Being calm is the biggest asset on the road to gaining some awareness of our opportunities to make choices. I like the word agitation for the state of body and mind we usually find ourselves in. It brings to mind the agitator in a washing machine that keeps things tumbling around, in motion, and mixed up. This isn’t a bad bit of imagery for the physical and mental state in which we are often stuck (and emotional. Is emotional separate from those two?). We agitate ourselves by worrying about the future, replaying the past, consuming food or media … it’s a long list. Here’s what I think is our biggest stumbling block though - we avoid being still.
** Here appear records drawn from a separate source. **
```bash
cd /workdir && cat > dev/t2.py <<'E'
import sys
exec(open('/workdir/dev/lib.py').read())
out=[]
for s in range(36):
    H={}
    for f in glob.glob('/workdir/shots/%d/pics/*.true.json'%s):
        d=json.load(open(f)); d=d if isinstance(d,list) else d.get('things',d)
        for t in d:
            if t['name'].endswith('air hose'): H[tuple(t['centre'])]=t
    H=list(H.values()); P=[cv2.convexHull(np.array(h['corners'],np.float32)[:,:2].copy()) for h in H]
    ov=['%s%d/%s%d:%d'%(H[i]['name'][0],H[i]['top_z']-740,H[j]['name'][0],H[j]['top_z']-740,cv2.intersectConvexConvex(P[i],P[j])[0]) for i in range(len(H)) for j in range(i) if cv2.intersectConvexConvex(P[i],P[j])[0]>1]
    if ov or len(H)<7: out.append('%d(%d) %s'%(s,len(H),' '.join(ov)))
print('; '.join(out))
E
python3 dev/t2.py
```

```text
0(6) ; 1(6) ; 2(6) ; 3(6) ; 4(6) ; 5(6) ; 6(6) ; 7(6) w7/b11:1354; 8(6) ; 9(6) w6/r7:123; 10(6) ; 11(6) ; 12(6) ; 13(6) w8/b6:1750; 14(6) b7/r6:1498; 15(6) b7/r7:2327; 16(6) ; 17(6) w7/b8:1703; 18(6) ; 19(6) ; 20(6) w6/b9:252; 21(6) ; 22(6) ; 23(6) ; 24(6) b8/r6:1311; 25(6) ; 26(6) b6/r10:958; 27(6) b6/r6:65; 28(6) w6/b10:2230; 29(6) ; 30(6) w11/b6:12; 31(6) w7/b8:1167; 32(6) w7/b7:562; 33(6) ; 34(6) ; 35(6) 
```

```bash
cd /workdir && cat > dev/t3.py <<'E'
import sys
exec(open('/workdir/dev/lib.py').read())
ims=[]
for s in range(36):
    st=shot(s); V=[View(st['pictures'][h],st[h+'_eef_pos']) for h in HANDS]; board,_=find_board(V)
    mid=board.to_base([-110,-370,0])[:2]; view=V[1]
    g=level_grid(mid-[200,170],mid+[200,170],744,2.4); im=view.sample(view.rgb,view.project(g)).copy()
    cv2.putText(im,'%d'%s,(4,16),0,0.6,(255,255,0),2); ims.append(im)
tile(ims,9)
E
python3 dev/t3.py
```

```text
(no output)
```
The central practice in the Zen tradition I come from is called zazen. I linked to a short video of my teacher talking about his understanding of it. The quickest summation I can give: sit still and comfortably upright, breathe naturally, allow thoughts to arise and disappear without engaging or holding on to them. There are many facets to this radically simple act, and many ways to understand it. It is an act of allowing yourself to become calm. No matter how agitated your body and mind are when you begin, the act of sitting still and choosing not to identify with your thinking naturally leads to some settling down (Often. Not always. If you don’t have this experience it’s not because you’re doing it wrong or because there is something wrong with you. Trust me, please. I’ll write about this at some length in the future).
The central practice of Alexander Technique doesn’t really have one name that everyone uses. I’m going to call it active rest for now. My simplest description: lie on the floor on your back with your head supported comfortably by a few paperback books, rest your hands on your abdomen and point your knees at the sky with your feet flat on the floor. Breathe naturally. Allow your body to release unnecessary tension. Accept (but don’t try for!)freedom in your neck, length in your spine, width in your back.
In the venn diagram of zazen and active rest there’s a pretty decent area of overlap. For what I’m trying to teach myself, they’re pretty good equivalents of the Collar Grab Game. As long as I do them, I can’t really fail at either one, I get a very nice reward, and they are about as fundamental as activity gets. Crucially, I’m still and distractions are minimized. This offers the opportunity to engage with choices we usually fly right past in our daily lives. For example:
breathing
thinking (it feels insane to simplify this to one item on a list but I’m going to for now)
tension in the neck
shortening or lengthening of my spine
squeezing or widening of my back
Take a few minutes and try one or both of these practices. Don’t try to do them well or correctly. See if you can set aside any expectations you have about what they’ll be like. You’re just playing the Collar Grab Game with yourself. Sit or lie down quietly, you get a treat. The end.